Louis de Funès as a gendarme
He did not complain about the slow pace of his rise. “This delay allowed me to master my profession better,” de Funès said. “The acting techniques I learned in episodic roles became useful later in leading roles. Now I understand my father’s words about a career, which he compared to climbing stairs—you need to stop and gather strength for the next ascent.”
After suffering two heart attacks in 1975, Louis de Funès followed his doctors’ advice to take a break from filming and moved to the family estate inherited from his wife: the mid-17th-century Château de Clermont. The de Funès estate included 30 rooms, 366 windows, old outbuildings, and a private historic chapel, plus 30 hectares of parkland and 17 hectares of vineyards. In the rose garden beside the castle on the outskirts of Nantes, the artist cultivated roses named after him: breeders christened an optimistic orange variety “Louis de Funès.”

Château de Clermont
After restoring his health away from the hustle and bustle of Paris—he even avoided the phone for a while and spoke only with the gardener—de Funès accepted Claude Zidi’s offer to star in Wing or Thigh. He went on to appear in several more films and even tried directing, with critics calling his efforts modest.

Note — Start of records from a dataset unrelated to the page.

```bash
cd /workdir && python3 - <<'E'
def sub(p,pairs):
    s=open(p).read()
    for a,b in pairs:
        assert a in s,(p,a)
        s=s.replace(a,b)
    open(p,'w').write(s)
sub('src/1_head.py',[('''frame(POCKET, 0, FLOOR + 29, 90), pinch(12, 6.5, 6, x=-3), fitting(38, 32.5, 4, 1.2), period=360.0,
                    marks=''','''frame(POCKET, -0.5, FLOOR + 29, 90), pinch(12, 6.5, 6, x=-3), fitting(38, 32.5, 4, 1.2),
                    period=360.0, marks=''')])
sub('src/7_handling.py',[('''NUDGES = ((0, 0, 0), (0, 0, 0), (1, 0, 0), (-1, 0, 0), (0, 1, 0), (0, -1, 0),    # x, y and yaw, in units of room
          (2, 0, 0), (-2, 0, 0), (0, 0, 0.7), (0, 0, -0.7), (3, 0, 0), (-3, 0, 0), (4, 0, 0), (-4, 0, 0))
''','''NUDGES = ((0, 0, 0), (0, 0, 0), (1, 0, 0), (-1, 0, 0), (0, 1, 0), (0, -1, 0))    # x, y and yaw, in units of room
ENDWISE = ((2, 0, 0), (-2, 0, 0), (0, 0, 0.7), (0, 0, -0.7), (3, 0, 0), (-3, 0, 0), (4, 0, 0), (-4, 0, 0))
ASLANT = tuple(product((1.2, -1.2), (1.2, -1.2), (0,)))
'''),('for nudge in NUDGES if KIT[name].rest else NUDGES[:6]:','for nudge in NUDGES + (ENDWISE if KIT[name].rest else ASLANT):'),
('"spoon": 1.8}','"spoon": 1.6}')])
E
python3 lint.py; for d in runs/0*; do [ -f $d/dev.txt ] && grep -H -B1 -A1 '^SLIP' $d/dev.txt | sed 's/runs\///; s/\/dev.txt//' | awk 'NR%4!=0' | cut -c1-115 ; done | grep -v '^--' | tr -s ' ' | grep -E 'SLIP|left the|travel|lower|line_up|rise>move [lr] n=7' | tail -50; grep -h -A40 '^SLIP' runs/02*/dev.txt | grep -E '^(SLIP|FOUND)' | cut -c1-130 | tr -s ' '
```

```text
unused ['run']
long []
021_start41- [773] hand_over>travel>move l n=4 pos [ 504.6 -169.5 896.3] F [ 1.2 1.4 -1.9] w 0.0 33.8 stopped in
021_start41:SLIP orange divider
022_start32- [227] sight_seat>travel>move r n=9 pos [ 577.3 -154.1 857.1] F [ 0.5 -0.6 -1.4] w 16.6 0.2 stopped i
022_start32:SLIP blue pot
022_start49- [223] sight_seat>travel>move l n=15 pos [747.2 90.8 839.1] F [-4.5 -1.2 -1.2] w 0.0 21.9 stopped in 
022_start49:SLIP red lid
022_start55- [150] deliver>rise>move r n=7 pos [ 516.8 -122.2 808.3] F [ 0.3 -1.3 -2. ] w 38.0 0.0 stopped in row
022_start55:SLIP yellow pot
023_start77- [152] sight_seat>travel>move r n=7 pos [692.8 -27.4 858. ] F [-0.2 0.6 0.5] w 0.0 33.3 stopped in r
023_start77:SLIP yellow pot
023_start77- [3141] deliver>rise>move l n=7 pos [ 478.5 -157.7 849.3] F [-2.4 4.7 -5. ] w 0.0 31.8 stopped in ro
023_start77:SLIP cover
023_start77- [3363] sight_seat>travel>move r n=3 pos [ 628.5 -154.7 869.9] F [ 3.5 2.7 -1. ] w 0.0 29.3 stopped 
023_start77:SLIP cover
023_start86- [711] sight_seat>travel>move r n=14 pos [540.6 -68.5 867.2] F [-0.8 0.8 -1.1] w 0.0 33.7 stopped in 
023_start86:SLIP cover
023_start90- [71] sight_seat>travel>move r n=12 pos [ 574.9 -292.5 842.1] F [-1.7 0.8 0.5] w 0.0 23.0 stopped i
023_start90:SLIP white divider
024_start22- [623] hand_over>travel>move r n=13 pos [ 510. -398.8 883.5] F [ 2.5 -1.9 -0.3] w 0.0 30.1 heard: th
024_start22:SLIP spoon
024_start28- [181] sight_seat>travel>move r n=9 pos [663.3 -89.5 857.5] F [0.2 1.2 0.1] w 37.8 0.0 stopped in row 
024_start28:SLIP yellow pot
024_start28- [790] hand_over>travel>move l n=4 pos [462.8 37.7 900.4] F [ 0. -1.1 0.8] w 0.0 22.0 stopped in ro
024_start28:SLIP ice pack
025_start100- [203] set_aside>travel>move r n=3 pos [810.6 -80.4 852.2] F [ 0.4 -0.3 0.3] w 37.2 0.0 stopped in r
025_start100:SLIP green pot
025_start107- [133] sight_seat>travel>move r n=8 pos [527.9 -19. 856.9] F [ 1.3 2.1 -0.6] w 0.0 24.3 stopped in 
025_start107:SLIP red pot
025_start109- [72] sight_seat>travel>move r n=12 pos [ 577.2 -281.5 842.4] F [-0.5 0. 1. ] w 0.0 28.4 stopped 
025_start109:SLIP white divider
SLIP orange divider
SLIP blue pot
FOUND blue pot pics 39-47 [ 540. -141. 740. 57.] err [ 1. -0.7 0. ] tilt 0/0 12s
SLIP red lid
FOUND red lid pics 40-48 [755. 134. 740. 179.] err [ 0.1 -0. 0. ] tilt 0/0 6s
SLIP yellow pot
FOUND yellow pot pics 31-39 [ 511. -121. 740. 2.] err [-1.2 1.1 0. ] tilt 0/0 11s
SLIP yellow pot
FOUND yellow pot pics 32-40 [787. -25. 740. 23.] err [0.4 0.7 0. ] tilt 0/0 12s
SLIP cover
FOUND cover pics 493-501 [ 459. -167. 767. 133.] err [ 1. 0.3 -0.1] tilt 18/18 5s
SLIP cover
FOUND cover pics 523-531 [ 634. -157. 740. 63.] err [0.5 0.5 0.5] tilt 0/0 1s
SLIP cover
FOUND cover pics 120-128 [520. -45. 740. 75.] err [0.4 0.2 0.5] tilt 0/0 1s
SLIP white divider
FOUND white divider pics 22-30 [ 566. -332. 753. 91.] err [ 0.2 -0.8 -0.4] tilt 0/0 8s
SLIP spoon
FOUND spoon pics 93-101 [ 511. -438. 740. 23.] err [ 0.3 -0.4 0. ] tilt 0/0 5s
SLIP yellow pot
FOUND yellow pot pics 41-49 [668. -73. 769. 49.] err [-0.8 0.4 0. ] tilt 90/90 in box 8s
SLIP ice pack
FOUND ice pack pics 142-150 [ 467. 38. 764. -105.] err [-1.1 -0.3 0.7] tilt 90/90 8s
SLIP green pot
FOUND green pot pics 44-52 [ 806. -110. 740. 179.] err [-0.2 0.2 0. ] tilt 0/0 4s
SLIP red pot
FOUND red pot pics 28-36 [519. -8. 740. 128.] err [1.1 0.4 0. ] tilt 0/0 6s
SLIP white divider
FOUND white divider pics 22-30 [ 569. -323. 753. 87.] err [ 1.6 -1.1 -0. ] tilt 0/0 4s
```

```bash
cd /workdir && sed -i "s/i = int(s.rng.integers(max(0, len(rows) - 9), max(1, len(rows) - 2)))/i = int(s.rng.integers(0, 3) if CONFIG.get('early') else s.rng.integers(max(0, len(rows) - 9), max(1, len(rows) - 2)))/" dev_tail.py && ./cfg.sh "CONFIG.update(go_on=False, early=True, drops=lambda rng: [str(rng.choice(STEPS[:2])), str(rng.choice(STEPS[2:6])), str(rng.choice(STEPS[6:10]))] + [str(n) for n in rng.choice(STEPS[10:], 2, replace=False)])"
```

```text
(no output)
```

In 1982 he was invited to join the sixth film in Jean Girault’s beloved Gendarme series, The Gendarme and the Gendarmettes, but Girault died during filming. The loss devastated the actor.
His last words to his wife were a quiet confession: “I feel lonely in my room.” On January 27, 1983, Louis de Funès died of another heart attack. That a man who brought so much joy to others suffered three heart attacks reminded the world that even a comic has a fragile heart.